You will work closely with research, engineering, and product teams to build fast, efficient, production-ready super-resolution systems.
Minimum Qualifications
- At least 2 years of hands-on experience with image super-resolution, image enhancement, or image restoration models.
- Strong experience with deep learning for computer vision and image processing.
- Hands-on experience training, fine-tuning, evaluating, and optimizing image enhancement models.
- Experience with super-resolution architectures, including CNN-based, GAN-based, transformer-based, or diffusion-based models.
- Strong Python programming skills.
- Hands-on experience with PyTorch or similar ML frameworks.
- Understanding of image quality evaluation, including perceptual quality, artifacts, sharpness, stability, PSNR, SSIM, LPIPS, or similar metrics.
- Strong problem-solving, analytical, and communication skills.
Preferred Qualifications
- Experience developing real-time super-resolution models for video, gaming, streaming, creative tools, mobile, or edge applications.
- Experience with related image enhancement tasks such as denoising, deblurring, upscaling, artifact removal, or frame enhancement.
- Experience with model optimization techniques such as quantization, pruning, distillation, mixed precision, graph optimization, or operator fusion.
- Experience deploying ML models into production applications or device-specific pipelines.
- Familiarity with inference and deployment frameworks such as ONNX, TensorRT, OpenVINO, Core ML, DirectML, ROCm, Vulkan, or similar technologies.
- Knowledge of GPU performance optimization, custom kernels, or hardware-accelerated image processing.
- Contributions to open-source ML, computer vision, image restoration, or image enhancement projects are a plus.
Key Responsibilities
- Develop and optimize real-time image super-resolution models for production use.
- Train, fine-tune, and evaluate models for upscaling, enhancement, restoration, denoising, deblurring, and artifact reduction.
- Improve model speed, memory efficiency, visual quality, and robustness.
- Optimize inference performance through compression, quantization, distillation, mixed precision, graph optimization, and hardware-aware tuning.
- Benchmark models across latency, throughput, memory usage, perceptual quality, artifacts, and stability.

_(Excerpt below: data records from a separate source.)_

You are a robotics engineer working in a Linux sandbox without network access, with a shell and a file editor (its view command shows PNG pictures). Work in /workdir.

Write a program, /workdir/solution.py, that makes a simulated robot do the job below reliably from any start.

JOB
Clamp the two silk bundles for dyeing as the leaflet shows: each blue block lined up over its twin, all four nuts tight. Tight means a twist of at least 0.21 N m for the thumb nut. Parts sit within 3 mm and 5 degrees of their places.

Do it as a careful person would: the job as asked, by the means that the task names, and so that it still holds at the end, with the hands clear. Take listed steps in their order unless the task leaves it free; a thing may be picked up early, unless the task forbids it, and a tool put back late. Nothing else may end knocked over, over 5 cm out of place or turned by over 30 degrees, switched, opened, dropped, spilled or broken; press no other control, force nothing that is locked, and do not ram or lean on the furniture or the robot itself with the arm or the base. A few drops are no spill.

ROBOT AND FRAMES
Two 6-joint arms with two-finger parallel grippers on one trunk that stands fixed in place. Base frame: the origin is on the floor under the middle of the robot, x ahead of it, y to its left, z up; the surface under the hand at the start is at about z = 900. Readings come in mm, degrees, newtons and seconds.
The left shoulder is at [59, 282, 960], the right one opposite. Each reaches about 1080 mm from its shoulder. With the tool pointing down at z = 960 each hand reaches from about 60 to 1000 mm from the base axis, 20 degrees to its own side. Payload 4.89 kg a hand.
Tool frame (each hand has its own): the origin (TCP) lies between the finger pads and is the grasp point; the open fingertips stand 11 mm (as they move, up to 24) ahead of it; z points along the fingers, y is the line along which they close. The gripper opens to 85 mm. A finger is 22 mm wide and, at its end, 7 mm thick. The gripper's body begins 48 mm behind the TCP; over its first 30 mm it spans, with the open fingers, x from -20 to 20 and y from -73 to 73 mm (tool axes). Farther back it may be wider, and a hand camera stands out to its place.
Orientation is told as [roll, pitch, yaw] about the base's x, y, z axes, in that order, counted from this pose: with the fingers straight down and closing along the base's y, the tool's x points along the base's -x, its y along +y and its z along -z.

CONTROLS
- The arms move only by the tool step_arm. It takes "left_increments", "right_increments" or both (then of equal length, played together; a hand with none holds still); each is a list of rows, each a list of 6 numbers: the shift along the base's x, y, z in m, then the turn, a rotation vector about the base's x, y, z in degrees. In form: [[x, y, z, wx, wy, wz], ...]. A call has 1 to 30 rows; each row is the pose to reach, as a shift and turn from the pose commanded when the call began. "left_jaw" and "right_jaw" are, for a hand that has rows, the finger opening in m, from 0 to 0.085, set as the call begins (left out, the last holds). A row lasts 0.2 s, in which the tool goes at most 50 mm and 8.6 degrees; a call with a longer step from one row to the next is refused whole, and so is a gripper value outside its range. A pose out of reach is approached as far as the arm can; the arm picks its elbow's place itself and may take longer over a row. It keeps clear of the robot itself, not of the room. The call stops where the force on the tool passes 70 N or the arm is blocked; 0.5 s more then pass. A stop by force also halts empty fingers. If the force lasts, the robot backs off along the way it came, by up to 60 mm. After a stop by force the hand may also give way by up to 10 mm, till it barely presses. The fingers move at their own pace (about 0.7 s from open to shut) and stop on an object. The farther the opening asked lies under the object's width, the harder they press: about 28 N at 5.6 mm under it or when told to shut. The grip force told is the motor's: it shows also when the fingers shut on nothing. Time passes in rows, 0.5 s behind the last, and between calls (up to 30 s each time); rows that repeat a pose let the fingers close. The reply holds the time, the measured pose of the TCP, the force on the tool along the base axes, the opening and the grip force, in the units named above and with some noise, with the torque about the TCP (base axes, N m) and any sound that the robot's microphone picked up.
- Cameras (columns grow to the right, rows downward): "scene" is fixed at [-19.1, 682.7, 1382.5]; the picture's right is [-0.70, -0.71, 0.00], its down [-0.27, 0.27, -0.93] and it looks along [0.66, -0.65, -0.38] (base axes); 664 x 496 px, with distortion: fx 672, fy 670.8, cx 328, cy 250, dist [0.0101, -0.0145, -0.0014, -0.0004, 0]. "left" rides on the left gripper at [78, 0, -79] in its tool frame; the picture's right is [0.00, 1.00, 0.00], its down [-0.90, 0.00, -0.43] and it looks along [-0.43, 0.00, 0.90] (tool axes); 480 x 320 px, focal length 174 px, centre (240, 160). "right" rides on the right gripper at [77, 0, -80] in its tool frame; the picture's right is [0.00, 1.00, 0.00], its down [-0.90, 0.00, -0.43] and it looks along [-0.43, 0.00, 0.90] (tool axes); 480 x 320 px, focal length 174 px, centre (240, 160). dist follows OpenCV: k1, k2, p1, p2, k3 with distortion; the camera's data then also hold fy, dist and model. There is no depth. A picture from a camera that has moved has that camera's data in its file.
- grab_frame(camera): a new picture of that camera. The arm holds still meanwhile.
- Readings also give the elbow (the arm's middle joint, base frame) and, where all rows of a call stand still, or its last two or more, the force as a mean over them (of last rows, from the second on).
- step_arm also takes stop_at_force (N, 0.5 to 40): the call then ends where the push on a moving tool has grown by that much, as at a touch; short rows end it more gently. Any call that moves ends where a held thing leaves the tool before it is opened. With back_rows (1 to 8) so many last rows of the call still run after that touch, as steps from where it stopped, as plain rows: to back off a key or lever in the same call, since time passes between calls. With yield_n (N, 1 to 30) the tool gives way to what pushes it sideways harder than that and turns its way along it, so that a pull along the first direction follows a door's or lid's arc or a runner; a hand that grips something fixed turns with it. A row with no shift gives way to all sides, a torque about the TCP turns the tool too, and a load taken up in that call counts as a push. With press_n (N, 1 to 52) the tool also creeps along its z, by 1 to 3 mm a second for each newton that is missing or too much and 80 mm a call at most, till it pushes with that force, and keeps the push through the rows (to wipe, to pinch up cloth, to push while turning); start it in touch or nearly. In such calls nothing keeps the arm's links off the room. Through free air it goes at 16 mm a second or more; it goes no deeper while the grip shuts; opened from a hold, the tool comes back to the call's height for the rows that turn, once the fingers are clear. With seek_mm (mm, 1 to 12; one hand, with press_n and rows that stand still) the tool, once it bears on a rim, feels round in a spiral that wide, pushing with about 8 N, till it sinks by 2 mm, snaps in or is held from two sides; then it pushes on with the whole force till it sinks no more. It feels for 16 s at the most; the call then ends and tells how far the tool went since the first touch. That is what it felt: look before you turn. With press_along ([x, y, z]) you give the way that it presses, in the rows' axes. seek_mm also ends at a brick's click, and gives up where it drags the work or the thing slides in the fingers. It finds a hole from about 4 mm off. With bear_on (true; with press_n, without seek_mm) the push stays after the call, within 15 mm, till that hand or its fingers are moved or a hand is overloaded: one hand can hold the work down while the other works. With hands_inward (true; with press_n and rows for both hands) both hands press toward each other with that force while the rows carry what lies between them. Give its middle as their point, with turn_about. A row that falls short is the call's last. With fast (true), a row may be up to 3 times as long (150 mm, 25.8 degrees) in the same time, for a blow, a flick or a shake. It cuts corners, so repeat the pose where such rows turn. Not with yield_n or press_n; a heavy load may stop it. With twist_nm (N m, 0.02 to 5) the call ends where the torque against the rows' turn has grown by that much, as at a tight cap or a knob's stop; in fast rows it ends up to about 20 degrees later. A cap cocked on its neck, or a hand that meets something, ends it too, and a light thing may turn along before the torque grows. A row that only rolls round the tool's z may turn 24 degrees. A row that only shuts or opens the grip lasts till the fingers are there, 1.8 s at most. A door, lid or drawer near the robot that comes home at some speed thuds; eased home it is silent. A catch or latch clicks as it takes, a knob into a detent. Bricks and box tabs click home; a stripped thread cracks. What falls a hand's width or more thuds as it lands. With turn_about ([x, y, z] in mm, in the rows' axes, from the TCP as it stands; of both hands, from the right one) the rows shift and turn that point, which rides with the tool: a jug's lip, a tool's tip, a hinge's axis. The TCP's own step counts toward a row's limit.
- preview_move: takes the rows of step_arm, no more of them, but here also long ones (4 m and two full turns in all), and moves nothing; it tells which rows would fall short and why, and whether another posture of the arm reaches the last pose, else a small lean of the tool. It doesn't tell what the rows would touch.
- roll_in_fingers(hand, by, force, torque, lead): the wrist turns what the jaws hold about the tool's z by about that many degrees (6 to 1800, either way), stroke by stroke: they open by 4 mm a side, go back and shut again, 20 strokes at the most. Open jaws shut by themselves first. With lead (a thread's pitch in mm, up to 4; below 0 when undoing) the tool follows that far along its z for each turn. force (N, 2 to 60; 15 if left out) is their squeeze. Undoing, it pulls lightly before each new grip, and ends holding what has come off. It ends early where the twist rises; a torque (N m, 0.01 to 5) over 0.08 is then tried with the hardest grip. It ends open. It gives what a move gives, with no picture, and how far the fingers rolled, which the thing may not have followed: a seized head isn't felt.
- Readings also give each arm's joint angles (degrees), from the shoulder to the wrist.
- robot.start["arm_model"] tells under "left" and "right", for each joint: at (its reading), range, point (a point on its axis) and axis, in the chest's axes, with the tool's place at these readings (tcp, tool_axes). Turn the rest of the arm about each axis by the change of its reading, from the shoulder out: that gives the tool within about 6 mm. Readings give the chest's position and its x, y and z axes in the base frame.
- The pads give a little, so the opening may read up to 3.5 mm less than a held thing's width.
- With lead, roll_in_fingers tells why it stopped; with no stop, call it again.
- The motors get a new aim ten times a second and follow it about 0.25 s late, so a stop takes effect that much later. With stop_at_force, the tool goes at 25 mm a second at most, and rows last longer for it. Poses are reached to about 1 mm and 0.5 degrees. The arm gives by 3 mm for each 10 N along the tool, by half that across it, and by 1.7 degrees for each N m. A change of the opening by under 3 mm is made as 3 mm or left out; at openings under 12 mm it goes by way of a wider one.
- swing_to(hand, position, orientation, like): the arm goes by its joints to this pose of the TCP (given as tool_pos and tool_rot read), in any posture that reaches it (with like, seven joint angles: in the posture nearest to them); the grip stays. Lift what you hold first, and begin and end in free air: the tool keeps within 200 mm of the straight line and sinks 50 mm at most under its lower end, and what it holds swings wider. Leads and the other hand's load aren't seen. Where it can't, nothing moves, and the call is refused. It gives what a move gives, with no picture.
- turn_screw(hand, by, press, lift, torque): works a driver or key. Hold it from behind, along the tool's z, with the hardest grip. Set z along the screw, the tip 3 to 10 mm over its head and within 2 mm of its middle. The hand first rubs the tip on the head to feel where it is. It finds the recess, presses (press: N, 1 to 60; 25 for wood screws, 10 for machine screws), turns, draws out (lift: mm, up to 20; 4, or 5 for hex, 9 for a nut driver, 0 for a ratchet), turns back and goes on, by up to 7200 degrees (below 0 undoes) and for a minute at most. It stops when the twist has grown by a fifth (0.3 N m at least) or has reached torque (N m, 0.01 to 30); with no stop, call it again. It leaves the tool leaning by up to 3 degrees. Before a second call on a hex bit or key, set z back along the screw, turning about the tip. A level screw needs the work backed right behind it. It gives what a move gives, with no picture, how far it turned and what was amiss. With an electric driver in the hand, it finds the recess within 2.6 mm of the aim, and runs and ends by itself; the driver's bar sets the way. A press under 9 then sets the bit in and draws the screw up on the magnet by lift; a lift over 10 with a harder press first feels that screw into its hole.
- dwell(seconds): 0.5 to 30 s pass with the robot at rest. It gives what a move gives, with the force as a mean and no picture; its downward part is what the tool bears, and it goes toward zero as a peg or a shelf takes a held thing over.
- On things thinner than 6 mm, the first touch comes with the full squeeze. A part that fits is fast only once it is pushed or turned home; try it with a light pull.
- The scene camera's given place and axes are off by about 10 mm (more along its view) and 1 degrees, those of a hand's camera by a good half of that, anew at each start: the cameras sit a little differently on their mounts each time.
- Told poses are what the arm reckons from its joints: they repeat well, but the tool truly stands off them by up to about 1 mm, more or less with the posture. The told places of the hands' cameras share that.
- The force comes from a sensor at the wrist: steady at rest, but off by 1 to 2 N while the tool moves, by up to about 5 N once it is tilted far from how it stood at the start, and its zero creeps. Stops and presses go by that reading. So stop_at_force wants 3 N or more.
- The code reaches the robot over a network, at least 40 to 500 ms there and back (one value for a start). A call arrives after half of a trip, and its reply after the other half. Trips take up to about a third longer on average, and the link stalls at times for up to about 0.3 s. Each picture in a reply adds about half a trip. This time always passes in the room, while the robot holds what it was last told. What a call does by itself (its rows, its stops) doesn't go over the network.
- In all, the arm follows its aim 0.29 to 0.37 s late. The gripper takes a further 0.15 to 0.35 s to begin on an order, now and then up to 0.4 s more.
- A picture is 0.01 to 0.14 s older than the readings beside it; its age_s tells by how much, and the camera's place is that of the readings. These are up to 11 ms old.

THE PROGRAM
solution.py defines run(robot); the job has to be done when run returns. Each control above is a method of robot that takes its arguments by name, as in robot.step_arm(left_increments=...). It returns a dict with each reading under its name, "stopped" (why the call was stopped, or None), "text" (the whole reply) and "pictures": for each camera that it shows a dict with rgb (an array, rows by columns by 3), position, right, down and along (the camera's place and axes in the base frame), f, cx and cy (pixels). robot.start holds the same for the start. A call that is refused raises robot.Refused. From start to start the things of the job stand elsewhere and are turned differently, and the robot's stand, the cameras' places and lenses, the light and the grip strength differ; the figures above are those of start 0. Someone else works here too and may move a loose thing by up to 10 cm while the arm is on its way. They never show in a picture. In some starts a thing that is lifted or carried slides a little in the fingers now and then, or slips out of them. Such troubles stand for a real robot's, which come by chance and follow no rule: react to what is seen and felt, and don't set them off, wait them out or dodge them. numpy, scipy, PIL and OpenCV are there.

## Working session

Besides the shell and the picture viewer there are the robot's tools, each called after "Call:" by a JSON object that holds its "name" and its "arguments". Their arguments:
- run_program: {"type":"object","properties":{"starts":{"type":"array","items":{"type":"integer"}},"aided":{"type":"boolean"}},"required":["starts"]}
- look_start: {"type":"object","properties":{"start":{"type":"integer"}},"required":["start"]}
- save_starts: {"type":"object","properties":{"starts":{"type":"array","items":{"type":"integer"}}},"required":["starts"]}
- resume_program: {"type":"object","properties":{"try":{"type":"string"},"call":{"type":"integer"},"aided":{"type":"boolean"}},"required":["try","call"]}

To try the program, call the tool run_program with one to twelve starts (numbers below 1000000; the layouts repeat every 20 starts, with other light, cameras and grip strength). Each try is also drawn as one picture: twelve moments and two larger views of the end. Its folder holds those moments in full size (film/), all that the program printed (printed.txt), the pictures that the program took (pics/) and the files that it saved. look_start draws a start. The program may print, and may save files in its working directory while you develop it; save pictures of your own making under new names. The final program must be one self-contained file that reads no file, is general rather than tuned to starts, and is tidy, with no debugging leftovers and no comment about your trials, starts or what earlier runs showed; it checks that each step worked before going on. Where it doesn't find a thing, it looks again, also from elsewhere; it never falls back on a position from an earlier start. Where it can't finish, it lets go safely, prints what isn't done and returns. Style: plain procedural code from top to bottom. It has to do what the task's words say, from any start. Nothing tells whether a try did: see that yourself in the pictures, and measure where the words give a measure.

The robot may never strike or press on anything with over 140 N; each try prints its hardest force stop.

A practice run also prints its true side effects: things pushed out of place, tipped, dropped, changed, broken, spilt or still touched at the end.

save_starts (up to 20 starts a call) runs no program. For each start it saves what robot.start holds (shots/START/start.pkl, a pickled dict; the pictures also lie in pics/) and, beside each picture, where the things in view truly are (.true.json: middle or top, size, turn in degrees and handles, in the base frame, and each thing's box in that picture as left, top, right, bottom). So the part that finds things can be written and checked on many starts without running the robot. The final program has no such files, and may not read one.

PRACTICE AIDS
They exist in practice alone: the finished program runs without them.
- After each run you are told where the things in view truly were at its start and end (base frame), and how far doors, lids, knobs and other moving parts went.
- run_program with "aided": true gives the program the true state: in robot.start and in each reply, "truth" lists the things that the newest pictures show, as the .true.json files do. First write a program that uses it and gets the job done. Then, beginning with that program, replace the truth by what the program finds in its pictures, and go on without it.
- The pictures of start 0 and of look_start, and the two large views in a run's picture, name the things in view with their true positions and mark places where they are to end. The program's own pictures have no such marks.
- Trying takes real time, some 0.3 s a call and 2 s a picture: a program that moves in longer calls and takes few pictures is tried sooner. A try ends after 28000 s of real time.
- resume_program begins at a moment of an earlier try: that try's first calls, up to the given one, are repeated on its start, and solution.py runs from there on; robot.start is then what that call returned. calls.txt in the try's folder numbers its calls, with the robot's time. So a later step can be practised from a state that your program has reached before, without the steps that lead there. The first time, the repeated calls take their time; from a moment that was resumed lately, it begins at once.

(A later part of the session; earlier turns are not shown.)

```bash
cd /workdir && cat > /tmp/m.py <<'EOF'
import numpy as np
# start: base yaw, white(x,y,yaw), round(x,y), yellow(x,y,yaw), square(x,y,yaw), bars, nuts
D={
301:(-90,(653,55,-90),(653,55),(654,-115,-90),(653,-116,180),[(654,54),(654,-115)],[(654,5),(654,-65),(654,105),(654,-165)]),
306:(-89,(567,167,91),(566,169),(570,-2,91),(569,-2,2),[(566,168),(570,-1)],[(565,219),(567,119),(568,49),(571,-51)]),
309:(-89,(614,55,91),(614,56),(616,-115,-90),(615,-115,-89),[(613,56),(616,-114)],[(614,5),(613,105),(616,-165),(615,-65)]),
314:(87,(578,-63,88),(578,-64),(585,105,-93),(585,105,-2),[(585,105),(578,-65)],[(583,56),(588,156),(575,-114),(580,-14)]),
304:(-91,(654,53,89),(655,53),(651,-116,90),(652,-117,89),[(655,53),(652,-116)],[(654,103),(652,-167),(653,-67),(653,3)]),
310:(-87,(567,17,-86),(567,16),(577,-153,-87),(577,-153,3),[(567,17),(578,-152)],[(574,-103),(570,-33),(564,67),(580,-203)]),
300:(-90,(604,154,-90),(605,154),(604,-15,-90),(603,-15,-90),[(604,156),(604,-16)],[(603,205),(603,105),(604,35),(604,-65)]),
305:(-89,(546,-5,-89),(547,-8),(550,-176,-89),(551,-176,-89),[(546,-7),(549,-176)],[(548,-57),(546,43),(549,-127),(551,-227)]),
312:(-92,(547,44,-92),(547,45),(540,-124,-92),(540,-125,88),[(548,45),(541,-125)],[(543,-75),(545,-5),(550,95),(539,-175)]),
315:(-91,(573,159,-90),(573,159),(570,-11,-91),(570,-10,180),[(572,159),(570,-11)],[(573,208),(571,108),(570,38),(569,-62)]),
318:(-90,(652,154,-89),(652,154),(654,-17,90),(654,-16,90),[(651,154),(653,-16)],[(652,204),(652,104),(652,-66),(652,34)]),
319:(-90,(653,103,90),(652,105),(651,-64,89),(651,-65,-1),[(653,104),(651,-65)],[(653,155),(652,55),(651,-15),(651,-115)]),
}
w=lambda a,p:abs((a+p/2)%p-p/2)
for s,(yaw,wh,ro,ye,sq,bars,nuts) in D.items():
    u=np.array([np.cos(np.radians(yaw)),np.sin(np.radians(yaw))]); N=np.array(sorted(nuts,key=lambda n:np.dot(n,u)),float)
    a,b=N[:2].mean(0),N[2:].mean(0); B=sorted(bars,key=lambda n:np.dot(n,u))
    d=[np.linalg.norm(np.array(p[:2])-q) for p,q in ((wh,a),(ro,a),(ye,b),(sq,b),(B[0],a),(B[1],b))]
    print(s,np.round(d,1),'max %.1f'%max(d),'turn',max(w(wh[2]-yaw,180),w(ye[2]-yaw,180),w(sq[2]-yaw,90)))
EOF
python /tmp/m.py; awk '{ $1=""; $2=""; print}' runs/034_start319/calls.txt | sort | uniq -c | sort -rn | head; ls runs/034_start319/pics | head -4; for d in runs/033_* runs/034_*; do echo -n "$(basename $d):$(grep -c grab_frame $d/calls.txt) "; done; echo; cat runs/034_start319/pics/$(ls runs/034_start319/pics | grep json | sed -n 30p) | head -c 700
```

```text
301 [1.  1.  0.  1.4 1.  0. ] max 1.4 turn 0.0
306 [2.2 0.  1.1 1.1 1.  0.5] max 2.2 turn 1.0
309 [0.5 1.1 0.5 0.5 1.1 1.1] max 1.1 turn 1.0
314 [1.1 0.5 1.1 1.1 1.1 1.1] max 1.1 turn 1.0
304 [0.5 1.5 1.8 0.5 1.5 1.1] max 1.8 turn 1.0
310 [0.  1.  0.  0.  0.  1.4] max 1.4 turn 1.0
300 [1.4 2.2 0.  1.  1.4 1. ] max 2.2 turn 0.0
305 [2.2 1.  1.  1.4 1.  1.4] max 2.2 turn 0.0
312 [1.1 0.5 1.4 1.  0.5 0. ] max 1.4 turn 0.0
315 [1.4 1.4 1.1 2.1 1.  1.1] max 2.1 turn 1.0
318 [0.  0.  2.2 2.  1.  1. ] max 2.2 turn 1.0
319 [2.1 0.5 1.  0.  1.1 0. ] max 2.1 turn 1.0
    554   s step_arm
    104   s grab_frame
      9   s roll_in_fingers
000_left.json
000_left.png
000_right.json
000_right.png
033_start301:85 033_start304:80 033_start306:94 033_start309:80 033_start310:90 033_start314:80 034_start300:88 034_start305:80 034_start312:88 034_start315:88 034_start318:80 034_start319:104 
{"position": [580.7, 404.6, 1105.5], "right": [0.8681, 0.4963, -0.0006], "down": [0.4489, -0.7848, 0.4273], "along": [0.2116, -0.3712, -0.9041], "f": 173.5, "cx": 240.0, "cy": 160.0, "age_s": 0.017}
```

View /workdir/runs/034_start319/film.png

- Evaluate new architectures for efficient image super-resolution and enhancement.
- Collaborate with research, engineering, and product teams to integrate models into production applications.
- Stay current with advances in super-resolution, image restoration, efficient vision models, and real-time inference.
What We Offer
- The opportunity to work on advanced real-time image super-resolution and enhancement systems.
- A fast-moving, research-driven environment with real product impact.
- A culture that values technical excellence, ownership, creativity, and performance engineering.
- Attractive salary.
If you are passionate about image super-resolution, real-time AI systems, and production-grade model optimization, we’d love to hear from you.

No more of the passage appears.